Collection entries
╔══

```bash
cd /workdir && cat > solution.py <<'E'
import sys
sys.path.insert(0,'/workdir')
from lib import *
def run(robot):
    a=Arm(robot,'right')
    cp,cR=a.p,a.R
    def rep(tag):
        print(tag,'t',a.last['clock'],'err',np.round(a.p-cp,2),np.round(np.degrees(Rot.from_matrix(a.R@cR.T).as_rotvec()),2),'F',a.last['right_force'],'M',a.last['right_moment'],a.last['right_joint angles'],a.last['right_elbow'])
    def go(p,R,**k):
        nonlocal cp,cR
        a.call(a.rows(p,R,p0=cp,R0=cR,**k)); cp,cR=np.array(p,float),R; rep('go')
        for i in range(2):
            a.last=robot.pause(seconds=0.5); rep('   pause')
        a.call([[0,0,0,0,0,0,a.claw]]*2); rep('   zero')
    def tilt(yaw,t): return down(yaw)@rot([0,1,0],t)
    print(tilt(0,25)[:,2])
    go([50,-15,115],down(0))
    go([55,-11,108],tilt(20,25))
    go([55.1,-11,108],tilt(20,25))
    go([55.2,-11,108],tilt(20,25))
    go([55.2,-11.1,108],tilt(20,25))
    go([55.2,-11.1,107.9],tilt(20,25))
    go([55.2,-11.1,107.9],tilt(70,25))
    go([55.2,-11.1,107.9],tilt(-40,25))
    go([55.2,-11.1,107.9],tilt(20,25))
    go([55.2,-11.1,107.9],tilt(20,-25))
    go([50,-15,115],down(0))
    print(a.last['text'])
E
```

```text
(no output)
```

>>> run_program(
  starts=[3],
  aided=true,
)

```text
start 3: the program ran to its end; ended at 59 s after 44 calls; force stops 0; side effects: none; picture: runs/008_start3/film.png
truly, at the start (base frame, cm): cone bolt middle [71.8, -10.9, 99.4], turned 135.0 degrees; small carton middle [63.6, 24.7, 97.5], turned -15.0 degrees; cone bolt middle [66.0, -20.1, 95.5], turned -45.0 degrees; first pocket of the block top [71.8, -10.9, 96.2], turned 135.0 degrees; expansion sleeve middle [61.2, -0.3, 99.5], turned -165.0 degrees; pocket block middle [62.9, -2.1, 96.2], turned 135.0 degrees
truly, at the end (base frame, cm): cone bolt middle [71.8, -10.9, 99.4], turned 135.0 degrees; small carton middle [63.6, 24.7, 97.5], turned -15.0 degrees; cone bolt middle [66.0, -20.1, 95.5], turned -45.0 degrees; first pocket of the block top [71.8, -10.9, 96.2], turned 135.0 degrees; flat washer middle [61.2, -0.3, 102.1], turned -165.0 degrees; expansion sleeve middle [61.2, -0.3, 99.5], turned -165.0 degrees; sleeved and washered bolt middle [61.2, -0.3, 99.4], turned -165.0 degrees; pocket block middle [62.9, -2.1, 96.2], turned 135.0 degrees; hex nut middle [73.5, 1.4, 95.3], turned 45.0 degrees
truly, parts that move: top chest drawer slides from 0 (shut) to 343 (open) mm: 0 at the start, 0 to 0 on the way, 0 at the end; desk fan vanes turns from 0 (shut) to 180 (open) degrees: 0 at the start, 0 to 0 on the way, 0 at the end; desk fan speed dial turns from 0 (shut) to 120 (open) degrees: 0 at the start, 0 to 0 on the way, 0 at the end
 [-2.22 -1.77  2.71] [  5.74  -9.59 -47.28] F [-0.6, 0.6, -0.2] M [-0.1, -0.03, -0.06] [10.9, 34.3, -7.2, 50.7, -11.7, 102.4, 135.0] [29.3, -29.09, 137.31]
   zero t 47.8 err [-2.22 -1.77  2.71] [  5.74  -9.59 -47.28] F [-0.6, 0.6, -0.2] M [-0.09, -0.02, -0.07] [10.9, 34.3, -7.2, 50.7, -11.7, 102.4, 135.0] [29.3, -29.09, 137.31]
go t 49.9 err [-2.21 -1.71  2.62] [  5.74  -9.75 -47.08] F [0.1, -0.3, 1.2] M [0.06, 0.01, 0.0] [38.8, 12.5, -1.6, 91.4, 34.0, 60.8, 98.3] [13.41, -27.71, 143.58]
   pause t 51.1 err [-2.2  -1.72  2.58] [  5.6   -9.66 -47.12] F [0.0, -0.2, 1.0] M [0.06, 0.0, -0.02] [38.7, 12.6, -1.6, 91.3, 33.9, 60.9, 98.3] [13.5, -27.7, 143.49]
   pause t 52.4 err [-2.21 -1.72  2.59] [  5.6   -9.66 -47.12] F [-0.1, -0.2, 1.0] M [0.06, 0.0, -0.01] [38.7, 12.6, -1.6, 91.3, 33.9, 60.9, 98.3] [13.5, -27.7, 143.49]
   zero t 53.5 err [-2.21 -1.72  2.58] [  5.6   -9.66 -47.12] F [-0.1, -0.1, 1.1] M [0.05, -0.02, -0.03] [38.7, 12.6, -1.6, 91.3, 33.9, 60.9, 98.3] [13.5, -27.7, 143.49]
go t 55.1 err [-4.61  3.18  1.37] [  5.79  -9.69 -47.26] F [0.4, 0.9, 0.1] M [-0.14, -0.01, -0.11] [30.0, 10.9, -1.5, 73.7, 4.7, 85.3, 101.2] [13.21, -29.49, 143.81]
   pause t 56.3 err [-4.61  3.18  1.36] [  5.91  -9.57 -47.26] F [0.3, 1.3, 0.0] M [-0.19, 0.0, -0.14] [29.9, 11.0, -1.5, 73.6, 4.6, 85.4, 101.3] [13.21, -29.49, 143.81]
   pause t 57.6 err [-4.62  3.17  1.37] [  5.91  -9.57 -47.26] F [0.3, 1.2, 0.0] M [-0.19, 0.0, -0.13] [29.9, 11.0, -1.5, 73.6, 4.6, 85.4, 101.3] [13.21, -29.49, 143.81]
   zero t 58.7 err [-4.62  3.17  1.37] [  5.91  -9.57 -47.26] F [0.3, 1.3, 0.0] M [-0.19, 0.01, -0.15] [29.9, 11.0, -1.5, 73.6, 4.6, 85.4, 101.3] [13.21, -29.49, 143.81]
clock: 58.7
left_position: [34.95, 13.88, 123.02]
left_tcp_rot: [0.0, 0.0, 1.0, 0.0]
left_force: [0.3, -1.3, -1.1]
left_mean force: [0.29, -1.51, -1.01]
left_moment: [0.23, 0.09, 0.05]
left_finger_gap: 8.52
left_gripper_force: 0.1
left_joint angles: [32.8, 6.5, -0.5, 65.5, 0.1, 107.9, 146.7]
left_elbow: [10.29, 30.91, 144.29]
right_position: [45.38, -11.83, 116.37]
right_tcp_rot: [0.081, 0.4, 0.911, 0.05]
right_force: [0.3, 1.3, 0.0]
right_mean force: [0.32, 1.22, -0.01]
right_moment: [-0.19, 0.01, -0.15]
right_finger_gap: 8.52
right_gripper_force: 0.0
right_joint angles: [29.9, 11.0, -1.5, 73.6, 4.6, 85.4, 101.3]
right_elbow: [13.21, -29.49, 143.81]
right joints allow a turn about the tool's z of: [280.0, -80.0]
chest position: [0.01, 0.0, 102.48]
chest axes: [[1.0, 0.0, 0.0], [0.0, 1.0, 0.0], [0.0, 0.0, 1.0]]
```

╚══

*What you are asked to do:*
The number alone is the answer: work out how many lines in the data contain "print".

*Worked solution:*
3